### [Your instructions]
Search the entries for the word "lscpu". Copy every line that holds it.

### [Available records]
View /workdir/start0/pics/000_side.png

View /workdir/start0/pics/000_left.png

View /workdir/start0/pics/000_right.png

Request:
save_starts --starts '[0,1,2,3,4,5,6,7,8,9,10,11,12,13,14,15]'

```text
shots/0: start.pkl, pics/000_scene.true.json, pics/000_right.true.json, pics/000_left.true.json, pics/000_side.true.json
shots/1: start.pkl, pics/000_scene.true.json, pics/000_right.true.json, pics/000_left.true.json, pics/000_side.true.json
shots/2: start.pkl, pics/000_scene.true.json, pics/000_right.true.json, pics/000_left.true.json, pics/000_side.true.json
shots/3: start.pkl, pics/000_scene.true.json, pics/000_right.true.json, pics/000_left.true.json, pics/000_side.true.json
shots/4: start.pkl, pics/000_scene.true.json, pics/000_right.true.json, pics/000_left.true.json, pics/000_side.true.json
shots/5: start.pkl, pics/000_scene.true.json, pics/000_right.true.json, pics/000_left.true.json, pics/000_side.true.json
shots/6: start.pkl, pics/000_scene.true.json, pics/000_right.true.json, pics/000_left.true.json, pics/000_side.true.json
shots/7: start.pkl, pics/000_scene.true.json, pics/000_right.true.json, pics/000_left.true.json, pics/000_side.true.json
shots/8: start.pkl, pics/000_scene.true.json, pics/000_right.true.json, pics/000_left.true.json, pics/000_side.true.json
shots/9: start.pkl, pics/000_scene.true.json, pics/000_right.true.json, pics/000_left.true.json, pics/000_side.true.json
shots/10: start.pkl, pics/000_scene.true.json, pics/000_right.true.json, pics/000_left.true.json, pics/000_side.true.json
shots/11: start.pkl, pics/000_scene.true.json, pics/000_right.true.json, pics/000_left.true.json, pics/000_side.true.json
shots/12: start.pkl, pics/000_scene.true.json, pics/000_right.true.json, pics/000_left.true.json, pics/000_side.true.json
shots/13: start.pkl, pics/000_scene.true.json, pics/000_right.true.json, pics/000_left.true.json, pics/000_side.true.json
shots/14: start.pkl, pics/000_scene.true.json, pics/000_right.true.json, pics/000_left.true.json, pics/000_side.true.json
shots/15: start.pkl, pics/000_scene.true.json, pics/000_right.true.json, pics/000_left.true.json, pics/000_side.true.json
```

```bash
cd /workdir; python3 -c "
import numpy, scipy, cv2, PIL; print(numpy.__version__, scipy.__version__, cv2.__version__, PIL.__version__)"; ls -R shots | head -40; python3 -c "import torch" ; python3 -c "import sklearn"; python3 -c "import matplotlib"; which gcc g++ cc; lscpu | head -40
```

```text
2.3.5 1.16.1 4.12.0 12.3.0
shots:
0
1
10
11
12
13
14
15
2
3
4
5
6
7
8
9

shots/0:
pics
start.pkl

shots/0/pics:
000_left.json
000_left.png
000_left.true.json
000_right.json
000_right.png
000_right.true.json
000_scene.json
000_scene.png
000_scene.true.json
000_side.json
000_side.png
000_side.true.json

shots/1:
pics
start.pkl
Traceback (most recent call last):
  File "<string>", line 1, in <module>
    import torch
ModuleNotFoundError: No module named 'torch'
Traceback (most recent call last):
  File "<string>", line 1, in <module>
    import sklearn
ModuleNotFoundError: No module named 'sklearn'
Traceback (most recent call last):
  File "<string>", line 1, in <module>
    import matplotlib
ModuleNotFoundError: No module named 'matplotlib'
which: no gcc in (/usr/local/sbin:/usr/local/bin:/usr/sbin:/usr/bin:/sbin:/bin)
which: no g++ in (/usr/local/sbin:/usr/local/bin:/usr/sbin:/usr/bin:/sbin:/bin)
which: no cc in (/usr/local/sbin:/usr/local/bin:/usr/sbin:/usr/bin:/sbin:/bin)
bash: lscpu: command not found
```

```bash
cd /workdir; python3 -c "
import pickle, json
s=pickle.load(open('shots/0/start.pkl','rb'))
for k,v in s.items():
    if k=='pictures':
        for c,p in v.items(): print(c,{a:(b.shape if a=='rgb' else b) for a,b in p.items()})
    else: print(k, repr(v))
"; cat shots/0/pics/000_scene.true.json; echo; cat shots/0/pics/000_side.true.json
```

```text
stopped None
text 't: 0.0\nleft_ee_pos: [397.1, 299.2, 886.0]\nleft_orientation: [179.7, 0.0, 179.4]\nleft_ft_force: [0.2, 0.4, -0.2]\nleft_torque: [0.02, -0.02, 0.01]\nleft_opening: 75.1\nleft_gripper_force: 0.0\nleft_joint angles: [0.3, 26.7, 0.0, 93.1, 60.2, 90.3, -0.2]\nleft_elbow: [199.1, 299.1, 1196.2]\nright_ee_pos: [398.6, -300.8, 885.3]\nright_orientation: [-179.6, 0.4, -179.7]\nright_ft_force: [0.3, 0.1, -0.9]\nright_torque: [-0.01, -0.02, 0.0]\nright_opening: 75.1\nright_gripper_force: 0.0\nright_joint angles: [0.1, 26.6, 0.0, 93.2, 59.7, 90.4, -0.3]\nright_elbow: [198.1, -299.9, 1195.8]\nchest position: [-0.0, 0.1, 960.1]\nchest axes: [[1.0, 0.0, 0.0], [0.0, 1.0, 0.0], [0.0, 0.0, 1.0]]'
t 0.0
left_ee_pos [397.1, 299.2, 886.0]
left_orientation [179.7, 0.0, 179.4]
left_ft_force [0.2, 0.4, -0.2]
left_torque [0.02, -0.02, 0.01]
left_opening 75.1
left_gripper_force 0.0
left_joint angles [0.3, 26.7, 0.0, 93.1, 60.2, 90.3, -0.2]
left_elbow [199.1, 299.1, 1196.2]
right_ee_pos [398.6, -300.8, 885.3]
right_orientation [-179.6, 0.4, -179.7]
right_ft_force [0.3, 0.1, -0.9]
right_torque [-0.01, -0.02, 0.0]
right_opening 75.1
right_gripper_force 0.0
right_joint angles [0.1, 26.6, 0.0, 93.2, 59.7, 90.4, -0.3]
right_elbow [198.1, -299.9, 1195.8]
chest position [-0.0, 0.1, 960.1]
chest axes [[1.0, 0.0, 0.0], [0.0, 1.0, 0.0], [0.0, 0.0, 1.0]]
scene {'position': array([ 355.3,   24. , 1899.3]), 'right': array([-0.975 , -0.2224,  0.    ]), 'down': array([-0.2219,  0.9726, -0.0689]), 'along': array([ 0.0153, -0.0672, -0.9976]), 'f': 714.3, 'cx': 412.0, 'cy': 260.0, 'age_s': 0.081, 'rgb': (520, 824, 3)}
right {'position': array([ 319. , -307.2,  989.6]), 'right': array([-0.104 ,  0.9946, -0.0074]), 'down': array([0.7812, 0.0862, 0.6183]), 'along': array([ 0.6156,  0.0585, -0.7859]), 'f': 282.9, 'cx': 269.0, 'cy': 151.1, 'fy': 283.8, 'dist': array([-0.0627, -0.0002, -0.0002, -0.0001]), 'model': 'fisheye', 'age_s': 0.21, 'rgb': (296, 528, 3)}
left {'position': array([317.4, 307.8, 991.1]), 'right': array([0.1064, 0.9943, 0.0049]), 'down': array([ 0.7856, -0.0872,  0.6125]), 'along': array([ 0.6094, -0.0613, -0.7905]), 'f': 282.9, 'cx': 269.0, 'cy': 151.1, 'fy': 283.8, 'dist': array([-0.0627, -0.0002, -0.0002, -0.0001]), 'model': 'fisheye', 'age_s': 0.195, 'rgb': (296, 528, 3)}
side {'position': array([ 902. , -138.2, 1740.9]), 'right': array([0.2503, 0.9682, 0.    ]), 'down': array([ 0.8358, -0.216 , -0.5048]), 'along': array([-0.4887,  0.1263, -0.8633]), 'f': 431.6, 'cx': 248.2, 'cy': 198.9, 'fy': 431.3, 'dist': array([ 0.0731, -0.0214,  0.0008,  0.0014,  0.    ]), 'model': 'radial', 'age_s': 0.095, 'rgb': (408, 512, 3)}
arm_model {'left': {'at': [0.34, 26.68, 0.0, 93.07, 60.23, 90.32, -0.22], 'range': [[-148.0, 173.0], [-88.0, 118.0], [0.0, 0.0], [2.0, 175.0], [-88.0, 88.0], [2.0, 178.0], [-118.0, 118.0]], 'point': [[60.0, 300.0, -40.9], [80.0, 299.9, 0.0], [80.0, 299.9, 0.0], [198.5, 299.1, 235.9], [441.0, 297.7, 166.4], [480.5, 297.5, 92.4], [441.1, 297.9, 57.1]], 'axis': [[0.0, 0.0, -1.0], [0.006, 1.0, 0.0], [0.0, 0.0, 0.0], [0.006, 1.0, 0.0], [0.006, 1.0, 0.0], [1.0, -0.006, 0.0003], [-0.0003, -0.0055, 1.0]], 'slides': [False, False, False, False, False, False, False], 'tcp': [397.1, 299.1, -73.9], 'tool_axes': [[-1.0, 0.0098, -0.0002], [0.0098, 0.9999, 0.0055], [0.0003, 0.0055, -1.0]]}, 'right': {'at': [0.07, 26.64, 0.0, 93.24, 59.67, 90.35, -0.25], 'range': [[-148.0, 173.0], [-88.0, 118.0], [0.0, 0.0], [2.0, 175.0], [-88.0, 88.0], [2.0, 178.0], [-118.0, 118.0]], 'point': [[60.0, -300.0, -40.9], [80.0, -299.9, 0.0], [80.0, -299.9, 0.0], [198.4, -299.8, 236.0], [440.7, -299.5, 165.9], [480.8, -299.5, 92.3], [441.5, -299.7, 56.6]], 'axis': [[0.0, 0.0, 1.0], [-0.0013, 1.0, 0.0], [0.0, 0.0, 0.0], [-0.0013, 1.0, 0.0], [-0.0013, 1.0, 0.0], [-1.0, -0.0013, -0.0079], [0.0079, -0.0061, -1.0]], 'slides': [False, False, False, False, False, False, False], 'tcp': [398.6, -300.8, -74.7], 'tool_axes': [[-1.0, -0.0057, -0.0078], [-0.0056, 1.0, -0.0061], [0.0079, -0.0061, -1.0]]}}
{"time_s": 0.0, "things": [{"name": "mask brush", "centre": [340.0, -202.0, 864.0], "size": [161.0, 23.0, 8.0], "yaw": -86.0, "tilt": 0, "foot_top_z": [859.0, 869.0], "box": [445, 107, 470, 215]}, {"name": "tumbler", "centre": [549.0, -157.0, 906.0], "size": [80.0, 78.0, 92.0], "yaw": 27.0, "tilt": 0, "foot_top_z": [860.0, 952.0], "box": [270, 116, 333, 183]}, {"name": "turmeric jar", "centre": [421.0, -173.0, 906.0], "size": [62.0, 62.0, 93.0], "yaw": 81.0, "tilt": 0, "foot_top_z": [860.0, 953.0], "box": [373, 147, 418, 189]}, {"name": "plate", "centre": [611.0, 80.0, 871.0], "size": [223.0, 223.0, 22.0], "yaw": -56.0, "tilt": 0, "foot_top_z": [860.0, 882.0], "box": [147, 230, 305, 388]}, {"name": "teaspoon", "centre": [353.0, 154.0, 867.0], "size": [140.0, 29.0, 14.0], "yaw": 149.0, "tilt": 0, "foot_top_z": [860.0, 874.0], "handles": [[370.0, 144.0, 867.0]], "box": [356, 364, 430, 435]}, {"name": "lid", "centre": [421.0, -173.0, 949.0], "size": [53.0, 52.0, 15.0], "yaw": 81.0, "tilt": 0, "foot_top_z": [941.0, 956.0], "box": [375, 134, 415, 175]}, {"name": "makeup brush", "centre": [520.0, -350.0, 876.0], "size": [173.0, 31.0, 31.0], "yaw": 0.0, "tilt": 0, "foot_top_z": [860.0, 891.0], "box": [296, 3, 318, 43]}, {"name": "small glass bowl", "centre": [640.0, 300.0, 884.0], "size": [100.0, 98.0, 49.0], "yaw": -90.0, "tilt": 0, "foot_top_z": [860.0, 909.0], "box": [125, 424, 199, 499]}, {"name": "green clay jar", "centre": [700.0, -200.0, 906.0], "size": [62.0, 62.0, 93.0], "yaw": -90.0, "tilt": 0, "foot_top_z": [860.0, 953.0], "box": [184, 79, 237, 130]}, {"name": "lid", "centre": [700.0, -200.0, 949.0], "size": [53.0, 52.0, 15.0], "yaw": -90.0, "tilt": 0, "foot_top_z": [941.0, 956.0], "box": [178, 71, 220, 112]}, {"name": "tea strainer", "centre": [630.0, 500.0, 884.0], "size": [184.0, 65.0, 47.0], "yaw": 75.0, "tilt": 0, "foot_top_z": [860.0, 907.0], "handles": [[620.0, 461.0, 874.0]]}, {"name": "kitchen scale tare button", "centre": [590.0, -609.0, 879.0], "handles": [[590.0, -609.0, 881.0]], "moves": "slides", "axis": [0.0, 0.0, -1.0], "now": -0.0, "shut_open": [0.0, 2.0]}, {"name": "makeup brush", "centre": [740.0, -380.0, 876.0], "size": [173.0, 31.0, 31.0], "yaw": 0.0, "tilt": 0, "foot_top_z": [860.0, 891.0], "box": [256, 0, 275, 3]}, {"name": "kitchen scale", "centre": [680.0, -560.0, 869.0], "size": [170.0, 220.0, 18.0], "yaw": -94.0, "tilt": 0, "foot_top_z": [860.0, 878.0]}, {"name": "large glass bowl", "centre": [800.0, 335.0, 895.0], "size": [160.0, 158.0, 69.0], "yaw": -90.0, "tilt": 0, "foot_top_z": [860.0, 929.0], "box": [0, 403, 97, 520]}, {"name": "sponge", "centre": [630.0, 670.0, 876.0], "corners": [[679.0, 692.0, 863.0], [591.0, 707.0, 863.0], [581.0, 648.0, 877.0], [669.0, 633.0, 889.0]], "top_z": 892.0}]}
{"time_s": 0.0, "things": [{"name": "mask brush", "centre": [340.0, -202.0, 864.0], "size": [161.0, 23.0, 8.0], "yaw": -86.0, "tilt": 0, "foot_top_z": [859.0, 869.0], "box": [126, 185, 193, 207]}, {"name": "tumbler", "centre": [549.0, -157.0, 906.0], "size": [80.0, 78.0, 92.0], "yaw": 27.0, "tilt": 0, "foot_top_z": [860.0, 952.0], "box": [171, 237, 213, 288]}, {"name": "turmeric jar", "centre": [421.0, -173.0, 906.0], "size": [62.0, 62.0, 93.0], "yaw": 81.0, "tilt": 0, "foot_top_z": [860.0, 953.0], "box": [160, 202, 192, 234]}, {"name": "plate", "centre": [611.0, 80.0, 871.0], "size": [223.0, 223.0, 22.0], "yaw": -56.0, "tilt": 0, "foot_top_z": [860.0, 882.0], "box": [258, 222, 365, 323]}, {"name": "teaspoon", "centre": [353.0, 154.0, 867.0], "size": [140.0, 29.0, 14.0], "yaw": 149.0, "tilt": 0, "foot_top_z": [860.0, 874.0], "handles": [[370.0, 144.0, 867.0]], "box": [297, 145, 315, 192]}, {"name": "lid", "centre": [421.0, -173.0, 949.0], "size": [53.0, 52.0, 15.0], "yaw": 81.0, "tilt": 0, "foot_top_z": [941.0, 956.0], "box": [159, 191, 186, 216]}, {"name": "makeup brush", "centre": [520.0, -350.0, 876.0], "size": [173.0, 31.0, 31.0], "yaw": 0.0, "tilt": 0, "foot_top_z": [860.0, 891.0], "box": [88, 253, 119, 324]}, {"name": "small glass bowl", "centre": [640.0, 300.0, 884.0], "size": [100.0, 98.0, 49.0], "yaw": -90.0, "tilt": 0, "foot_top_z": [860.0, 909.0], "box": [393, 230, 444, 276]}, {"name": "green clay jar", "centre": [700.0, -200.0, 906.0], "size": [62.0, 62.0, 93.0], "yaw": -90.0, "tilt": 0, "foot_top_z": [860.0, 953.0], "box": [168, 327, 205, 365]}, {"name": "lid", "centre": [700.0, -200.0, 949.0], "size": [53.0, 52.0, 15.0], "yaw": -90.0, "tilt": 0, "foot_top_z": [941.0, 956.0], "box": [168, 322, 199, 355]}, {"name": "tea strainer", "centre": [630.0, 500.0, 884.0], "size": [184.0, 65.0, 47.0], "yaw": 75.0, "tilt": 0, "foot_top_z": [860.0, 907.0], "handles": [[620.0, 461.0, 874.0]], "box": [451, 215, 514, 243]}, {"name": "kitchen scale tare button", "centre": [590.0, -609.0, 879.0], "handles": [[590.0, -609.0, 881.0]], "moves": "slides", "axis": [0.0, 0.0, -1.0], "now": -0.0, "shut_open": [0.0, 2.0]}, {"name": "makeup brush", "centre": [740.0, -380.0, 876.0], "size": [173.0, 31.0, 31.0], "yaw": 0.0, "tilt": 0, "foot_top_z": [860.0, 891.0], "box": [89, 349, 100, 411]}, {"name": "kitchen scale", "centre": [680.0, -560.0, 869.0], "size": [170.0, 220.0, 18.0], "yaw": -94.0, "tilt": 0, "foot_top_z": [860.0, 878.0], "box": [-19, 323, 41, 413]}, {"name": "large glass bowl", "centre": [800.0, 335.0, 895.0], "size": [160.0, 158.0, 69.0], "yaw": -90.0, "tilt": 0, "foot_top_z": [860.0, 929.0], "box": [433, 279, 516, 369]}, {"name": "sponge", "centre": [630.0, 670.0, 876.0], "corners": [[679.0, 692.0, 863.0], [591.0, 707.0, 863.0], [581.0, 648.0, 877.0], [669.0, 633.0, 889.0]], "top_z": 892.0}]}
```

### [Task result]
import numpy, scipy, cv2, PIL; print(numpy.__version__, scipy.__version__, cv2.__version__, PIL.__version__)"; ls -R shots | head -40; python3 -c "import torch" ; python3 -c "import sklearn"; python3 -c "import matplotlib"; which gcc g++ cc; lscpu | head -40
bash: lscpu: command not found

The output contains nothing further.